Thursday, December 23, 2010

screening the crowd


Some moments down here are far too Mexican to avoid comment.


Our festival last week suffered the same problem most festivals do.  Few festivals are blessed with auditorium seating.


Cow pastures.  Football fields.  Parks.  All have been put to the service of the muse Euterpe.


In Melaque, the venue of choice was our jardin.  Our town square.  Designed for worried parents sitting on benches in the evening monitoring their children swim upstream in a sea of testosterone and estrogen. 


It is perfect courting territory.  But lousy for more formal entertainment.


The organizer had the foresight to build an elevated stage.  But that worked only for about the first two rows of spectators.  Beyond that, the only entertainment the audience could see were mosquitoes drilling for new Dengue club members.


The jardin had more chairs than audience the first night.  That helped because people could peer over heads in front of them.


But someone must have decided the chairs were part of the line of sight problem.  Because the chairs began disappearing in batches each night.  By Sunday evening, all of the chairs were gone.


The organizers had a new solution, though.  Taking a lesson from the Super Bowl.  They set up a camera and projector to broadcast the events on a giant screen.  Just like being home and watching television.


If you look at the photograph at the top of this post, you can see how the solution suffered in execution.


The image on the screen was clear.  And big.


But the screen is set up below the stage line.  As soon as the crowd showed up, the only people who could see the screen were the people in the front row.  Of course, they were the same who had a perfect view of the stage.
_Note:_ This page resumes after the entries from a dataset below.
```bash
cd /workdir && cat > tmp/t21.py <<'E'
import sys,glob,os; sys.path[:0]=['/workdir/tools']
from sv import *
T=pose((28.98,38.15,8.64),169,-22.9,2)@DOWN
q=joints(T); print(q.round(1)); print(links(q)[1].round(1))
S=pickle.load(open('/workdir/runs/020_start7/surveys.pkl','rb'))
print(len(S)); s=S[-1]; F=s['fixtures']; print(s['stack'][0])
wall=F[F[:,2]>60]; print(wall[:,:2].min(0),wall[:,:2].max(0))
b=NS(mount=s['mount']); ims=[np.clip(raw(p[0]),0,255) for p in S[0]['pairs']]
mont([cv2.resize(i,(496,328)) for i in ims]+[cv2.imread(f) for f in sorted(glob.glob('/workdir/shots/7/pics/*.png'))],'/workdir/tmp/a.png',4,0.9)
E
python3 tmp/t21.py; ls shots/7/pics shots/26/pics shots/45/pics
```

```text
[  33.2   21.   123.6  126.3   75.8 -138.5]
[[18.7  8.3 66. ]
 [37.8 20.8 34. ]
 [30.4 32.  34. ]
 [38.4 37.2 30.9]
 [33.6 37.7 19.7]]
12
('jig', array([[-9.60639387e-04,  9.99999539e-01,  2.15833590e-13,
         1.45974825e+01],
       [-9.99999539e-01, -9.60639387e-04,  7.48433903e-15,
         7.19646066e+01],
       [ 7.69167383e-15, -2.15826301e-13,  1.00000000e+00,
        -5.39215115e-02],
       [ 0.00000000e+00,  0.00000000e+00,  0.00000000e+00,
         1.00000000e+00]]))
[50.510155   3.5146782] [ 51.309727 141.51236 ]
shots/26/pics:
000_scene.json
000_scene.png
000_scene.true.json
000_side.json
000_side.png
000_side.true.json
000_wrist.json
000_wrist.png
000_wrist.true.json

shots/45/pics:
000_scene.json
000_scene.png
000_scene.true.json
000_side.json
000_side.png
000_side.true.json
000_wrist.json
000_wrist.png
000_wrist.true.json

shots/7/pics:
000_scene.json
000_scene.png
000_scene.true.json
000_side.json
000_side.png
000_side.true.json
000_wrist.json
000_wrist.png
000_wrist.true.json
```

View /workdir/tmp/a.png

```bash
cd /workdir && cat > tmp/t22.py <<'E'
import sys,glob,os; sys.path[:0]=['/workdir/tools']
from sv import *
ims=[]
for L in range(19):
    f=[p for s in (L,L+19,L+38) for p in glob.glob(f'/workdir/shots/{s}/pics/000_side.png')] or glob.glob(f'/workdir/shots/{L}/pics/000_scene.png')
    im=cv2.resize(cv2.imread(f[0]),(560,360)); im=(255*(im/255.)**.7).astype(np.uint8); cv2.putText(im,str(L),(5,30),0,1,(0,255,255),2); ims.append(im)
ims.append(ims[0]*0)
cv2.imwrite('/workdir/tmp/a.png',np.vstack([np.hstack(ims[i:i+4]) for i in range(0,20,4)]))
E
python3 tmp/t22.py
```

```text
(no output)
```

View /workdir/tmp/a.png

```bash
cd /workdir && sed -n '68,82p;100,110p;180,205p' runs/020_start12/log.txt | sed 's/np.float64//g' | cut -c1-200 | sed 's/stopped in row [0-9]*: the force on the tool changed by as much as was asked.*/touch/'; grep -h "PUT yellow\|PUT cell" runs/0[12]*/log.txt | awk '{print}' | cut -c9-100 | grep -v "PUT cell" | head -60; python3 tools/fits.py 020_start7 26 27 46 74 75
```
Improvisation often works down here.  But not always.  And this was not one of those times.


But, it didn't matter.  What the audience could not see, they could hear.


And that was recipe enough for a grand festival.

2 comments:

Anonymous said...

Sounds like Kellogg, Brown and Root had the festival contract.

anm

Steve Cotton said...

ANM -- Quite possibly. But this one, not even I can put on the back of government.